Diesel has turned into the budget villain of the month for Wisconsin truckers, with record prices hammering small haulers and owner-operators who keep the state’s freight moving. Faced with fuel bills that suddenly eat a far bigger chunk of every load, some carriers say they are rerouting trips, delaying runs and leaning harder on short-term credit just to keep wheels turning.
According to AAA, the statewide average diesel price jumped to a record high of about $5.87 a gallon on May 13 and stayed above $5.60 into late May. A year earlier, diesel was hovering around $3.25 a gallon. That kind of move has turned fuel into one of the biggest single cost pressures for regional freight operators this spring.
Industry leaders say the spike hits small firms the hardest. Dan Johnson, president of the Wisconsin Motor Carriers Association, told Urban Milwaukee that diesel typically accounts for roughly 20 to 30 percent of a carrier's costs. Larger fleets can lean on negotiated purchasing programs and other tools, while single-truck owner-operators are often stuck paying retail at the pump.
Global Supply Shock, Local Impact
Analysts trace the spike to tightening supplies and disruptions in Middle East shipping that crimped refined-product availability and sent prices higher this spring. The U.S. Energy Information Administration’s short-term outlook and market reports detail how shut-ins and chokepoint risks have put pressure on diesel markets, with ripple effects reaching local carriers. EIA analysis highlights how those global shocks filter directly into higher prices at Midwestern truck stops.
How Fleets Are Coping
Big carriers are not exactly enjoying the surge, but they have more tools to fight it. Many rely on fuel-purchasing contracts, financial hedges and fuel-surcharge formulas built into customer agreements to soften the blow when prices spike.
Smaller outfits often do not have that kind of cushion. When diesel jumps, they feel it at the next fill-up. Industry officials warn that if prices stay elevated, some owner-operators could be forced to trim routes, park rigs or shut down entirely, shrinking regional freight capacity just as shippers still expect fast, reliable deliveries.

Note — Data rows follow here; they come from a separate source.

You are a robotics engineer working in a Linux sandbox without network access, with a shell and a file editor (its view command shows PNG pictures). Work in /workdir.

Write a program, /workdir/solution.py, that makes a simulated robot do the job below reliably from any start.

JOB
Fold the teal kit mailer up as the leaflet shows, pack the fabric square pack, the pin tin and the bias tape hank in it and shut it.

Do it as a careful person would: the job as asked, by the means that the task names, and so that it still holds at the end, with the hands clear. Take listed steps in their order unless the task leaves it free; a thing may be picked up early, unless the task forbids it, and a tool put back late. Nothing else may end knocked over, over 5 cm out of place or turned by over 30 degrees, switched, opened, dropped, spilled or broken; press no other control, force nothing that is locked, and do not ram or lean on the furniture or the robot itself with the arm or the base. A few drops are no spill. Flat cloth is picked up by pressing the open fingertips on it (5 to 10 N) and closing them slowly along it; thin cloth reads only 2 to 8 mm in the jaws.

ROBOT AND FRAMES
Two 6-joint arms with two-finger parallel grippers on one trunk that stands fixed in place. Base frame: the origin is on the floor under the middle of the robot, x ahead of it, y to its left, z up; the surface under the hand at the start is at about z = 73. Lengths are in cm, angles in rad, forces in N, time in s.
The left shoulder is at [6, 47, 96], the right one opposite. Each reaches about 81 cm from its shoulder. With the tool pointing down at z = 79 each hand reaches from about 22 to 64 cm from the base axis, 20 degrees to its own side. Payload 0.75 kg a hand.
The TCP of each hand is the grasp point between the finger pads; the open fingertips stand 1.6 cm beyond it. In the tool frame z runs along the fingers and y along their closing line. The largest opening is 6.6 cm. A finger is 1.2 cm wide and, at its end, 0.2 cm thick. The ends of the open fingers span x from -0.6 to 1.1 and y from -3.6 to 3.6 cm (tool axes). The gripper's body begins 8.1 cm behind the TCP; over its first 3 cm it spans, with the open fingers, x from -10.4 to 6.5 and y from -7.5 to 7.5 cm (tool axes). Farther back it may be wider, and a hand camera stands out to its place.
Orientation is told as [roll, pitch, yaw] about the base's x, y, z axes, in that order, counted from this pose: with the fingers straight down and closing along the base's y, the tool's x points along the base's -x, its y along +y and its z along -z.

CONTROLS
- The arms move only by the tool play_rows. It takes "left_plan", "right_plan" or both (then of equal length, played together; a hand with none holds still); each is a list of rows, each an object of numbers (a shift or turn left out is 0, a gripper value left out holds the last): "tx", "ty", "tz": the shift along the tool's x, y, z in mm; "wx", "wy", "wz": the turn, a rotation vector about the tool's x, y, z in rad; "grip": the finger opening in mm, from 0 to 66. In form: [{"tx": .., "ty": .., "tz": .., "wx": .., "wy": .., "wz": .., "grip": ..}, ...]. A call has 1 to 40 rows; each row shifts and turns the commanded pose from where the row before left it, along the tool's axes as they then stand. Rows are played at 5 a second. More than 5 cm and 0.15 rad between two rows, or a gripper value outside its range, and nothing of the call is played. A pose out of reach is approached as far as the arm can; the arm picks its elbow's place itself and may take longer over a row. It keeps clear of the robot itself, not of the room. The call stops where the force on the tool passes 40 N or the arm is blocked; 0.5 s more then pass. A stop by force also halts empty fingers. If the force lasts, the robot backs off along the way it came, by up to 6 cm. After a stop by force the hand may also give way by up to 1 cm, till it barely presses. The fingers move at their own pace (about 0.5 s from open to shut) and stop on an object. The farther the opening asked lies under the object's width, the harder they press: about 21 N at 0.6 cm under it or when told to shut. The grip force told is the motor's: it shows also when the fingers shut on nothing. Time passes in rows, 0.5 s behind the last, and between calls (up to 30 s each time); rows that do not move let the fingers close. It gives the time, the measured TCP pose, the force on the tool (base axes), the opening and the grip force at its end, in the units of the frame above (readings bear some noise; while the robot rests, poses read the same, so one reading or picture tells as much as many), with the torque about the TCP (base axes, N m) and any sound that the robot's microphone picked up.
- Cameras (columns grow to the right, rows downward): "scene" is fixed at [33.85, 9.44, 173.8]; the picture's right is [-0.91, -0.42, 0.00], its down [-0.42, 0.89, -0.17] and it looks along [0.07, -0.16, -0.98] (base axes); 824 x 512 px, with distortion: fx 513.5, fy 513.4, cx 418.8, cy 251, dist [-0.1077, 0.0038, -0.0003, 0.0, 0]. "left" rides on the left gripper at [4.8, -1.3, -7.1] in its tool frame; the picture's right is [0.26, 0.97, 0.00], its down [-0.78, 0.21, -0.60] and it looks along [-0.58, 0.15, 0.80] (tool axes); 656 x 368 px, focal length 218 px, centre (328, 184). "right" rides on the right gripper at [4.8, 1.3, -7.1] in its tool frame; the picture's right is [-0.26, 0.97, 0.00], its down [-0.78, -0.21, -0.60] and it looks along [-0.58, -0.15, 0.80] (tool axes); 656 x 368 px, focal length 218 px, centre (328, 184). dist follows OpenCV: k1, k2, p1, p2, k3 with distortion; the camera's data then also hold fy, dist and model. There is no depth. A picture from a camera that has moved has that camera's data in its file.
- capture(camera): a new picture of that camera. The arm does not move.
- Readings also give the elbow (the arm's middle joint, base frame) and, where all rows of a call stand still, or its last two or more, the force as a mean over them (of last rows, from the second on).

What It Means for Shoppers and Businesses
Some shipping and delivery networks are already passing higher fuel costs along to customers. The U.S. Postal Service, for example, filed an 8 percent transportation-related price change in late March, a step the agency said was meant to keep prices aligned with rising transportation costs. USPS noted that the adjustment tracks with industry practice as other carriers tack on fuel surcharges tied to weekly fuel indexes.
Outlook
Wholesale markets cooled slightly after Memorial Day as diplomatic signals eased some supply fears, but analysts caution that the situation stays fragile until Middle East shipping routes stabilize and inventories rebuild. In the meantime, Wisconsin carriers and their customers will be glued to weekly fuel indexes, hedging windows and any policy moves that touch crude and refined-product supply, knowing that another jump at the pump could be just one headline away.